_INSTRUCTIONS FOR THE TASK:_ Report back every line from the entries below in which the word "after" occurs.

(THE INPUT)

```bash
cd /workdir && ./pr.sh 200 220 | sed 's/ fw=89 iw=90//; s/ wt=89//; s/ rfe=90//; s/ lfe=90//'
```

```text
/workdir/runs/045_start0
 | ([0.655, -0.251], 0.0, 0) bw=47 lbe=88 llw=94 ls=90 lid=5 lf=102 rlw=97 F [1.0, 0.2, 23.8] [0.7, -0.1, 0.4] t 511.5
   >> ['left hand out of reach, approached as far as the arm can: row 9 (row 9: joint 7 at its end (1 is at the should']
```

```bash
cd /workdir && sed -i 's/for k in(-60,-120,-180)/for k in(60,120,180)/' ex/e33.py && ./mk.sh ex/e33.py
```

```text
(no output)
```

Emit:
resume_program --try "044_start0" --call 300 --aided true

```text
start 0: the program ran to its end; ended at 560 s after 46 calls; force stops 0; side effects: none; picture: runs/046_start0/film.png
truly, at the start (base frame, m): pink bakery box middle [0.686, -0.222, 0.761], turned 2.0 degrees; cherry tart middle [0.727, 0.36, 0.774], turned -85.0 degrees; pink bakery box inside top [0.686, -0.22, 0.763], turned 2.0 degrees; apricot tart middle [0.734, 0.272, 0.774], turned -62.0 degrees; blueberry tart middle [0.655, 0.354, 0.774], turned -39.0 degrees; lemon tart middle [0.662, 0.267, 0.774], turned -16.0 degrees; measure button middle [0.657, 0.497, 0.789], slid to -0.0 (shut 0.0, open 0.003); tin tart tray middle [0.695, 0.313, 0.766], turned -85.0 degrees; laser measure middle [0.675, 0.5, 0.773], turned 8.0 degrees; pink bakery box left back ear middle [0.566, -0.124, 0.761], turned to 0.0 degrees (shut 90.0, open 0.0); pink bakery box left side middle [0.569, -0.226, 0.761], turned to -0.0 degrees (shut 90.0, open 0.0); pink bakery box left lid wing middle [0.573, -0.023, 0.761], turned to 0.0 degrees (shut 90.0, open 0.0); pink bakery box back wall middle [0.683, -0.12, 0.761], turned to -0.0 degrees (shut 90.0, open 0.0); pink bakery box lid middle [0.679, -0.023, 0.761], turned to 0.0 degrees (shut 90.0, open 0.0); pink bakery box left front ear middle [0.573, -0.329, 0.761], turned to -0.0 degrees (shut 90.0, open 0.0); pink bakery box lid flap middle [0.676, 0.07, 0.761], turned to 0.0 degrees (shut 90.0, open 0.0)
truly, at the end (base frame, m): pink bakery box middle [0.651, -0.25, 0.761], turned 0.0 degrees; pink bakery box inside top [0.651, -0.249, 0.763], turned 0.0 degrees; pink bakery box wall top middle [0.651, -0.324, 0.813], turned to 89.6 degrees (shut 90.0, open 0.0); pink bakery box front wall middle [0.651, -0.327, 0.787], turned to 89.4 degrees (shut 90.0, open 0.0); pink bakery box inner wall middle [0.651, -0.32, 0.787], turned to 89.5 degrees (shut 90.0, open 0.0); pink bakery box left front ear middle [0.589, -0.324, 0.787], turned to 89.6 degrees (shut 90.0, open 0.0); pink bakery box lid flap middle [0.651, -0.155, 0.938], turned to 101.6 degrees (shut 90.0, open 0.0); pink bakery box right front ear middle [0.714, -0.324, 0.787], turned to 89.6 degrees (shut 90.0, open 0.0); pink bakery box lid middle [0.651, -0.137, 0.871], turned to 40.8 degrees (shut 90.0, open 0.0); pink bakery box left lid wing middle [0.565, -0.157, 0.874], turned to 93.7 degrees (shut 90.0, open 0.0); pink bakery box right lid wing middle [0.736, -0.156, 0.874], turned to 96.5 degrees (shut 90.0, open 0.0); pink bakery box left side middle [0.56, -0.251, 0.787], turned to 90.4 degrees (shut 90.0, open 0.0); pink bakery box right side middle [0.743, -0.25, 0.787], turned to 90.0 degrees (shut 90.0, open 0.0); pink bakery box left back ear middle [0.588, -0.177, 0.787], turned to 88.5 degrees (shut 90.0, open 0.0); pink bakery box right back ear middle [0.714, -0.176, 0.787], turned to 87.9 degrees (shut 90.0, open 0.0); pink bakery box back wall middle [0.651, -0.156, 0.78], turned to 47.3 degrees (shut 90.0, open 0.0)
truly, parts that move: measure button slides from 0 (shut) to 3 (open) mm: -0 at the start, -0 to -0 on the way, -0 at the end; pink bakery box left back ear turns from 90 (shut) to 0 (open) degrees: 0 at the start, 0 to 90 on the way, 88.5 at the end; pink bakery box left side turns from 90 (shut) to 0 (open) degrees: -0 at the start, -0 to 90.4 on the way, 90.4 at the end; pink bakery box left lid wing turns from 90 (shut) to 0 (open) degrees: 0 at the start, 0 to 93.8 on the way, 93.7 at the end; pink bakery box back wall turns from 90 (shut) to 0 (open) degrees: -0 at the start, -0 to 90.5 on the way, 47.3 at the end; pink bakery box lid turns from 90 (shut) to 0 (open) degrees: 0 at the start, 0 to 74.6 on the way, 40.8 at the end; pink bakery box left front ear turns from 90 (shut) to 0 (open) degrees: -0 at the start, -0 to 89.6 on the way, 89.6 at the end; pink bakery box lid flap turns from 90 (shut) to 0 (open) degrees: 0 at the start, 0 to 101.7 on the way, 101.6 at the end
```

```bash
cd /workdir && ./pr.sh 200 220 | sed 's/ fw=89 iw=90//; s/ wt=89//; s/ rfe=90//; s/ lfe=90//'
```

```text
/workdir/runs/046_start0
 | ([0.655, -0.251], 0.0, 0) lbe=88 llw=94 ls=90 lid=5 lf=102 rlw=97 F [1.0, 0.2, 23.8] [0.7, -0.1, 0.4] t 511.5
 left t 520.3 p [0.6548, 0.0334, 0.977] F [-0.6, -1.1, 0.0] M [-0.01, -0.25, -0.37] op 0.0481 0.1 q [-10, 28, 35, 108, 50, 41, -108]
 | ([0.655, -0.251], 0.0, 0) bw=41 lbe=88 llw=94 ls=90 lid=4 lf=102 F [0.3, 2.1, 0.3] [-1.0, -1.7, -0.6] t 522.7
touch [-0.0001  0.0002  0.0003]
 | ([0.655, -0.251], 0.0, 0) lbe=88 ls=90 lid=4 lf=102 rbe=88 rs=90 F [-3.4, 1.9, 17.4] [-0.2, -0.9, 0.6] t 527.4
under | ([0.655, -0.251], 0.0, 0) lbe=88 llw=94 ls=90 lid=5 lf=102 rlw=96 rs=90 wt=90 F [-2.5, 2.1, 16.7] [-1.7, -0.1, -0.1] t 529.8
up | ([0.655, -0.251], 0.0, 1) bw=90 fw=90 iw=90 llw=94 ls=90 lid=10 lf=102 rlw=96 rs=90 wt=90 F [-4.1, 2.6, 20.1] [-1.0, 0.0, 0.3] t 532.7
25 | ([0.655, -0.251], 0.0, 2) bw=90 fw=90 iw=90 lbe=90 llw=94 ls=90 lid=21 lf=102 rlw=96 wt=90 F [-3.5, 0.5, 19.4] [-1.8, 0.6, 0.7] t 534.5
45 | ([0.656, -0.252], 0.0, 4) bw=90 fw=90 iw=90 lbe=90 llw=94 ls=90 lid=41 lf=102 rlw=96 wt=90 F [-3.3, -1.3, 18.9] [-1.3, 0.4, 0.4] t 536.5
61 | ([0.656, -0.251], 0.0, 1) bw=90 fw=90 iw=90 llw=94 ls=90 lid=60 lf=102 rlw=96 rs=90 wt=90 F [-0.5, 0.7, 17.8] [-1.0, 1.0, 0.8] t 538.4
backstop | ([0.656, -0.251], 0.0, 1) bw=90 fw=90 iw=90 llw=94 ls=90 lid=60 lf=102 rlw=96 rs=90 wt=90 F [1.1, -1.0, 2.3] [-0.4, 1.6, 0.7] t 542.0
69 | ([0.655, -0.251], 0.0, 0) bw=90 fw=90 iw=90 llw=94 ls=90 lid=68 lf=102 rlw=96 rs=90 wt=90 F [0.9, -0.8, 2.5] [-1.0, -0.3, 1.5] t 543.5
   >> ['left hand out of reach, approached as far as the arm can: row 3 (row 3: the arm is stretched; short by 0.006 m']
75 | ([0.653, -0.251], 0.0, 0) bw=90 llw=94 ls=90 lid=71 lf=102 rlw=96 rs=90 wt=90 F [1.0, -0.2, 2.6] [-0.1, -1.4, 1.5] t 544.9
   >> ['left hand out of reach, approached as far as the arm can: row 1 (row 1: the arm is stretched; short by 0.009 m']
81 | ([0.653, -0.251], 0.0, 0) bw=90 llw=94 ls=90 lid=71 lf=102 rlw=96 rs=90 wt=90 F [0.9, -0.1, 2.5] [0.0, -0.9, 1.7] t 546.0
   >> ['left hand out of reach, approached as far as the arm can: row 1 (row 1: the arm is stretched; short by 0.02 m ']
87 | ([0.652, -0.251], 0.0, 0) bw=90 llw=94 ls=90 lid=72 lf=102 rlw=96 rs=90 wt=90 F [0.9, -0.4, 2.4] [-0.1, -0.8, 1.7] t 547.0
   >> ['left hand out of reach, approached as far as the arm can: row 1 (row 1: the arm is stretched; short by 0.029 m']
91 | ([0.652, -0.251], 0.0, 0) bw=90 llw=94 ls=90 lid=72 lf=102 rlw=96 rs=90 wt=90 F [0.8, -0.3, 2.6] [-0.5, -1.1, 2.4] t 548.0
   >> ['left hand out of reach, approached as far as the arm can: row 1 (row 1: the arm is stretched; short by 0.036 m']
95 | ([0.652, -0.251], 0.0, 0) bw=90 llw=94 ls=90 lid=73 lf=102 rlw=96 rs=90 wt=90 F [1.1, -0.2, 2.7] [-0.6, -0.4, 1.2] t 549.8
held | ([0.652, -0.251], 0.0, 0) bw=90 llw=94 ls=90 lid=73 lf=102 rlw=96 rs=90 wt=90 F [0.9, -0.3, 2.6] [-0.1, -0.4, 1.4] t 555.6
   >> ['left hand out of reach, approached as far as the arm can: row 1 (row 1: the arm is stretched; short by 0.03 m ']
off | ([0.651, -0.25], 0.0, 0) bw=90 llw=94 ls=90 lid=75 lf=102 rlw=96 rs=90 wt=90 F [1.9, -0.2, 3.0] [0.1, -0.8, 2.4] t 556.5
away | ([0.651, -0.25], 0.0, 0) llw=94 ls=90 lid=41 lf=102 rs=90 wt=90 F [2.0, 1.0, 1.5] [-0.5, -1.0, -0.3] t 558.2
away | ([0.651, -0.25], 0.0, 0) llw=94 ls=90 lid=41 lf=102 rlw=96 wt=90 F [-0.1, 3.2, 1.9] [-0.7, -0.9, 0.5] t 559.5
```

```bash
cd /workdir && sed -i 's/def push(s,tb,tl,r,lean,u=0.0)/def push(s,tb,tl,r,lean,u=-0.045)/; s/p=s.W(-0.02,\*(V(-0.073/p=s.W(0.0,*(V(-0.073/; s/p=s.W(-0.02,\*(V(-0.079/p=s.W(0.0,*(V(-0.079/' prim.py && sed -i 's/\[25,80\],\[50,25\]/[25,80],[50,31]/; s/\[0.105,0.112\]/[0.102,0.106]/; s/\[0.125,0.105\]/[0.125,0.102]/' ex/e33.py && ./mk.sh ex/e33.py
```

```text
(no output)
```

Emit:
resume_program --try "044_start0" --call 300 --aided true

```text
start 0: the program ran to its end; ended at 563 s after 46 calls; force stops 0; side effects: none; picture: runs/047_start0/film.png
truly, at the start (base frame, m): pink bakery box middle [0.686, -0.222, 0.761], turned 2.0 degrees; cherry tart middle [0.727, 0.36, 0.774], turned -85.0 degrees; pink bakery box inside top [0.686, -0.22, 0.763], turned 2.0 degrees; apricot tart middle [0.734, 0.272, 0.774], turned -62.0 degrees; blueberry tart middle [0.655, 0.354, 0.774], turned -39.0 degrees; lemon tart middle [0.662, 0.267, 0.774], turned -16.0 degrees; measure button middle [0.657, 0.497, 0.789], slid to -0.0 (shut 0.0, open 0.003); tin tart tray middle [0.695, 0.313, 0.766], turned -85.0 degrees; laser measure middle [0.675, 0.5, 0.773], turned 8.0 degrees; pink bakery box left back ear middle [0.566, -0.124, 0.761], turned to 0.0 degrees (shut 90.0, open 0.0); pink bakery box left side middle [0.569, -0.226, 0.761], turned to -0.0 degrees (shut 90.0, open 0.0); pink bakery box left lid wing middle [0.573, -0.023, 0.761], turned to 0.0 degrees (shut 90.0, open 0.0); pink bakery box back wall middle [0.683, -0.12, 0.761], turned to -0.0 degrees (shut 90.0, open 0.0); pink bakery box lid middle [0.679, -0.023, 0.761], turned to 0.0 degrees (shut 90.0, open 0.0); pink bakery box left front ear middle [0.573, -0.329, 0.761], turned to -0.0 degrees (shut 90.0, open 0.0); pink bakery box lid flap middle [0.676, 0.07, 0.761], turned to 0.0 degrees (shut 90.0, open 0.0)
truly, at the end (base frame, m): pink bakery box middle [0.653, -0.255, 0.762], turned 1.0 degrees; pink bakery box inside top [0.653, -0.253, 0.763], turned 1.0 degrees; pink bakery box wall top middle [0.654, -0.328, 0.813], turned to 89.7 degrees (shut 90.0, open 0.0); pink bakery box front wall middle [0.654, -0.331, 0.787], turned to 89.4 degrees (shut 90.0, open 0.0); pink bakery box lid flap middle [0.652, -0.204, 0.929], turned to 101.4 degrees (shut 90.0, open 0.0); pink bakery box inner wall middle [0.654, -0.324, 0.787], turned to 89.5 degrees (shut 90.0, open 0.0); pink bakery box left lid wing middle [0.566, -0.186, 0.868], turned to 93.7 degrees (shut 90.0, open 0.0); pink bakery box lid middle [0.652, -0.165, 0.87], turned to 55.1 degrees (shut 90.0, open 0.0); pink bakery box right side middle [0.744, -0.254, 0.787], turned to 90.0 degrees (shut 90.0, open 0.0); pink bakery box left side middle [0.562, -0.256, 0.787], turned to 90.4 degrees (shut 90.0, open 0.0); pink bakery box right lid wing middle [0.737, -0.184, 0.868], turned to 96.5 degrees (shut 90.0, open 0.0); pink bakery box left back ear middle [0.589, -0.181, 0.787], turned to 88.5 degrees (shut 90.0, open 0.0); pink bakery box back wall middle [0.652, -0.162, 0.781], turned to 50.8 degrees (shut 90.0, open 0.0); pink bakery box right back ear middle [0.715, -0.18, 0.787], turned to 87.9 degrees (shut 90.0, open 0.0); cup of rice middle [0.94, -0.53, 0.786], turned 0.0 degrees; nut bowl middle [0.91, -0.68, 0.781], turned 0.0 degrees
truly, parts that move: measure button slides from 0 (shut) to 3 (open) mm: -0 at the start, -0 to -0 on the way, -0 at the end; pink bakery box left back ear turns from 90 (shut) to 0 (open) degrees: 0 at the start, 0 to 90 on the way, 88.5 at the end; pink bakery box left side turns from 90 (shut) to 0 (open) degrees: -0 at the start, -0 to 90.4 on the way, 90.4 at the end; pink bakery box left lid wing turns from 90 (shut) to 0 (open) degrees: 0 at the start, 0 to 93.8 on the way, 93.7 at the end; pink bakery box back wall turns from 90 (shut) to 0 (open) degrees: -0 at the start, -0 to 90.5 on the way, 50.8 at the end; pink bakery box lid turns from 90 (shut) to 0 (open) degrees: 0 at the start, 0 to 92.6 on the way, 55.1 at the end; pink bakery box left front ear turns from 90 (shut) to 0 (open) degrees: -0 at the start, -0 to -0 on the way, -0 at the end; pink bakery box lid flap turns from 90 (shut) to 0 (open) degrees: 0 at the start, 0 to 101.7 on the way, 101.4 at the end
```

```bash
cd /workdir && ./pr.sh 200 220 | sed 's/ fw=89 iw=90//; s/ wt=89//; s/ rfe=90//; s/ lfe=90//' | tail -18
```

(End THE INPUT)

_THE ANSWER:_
start 0: the program ran to its end; ended at 560 s after 46 calls; force stops 0; side effects: none; picture: runs/046_start0/film.png
start 0: the program ran to its end; ended at 563 s after 46 calls; force stops 0; side effects: none; picture: runs/047_start0/film.png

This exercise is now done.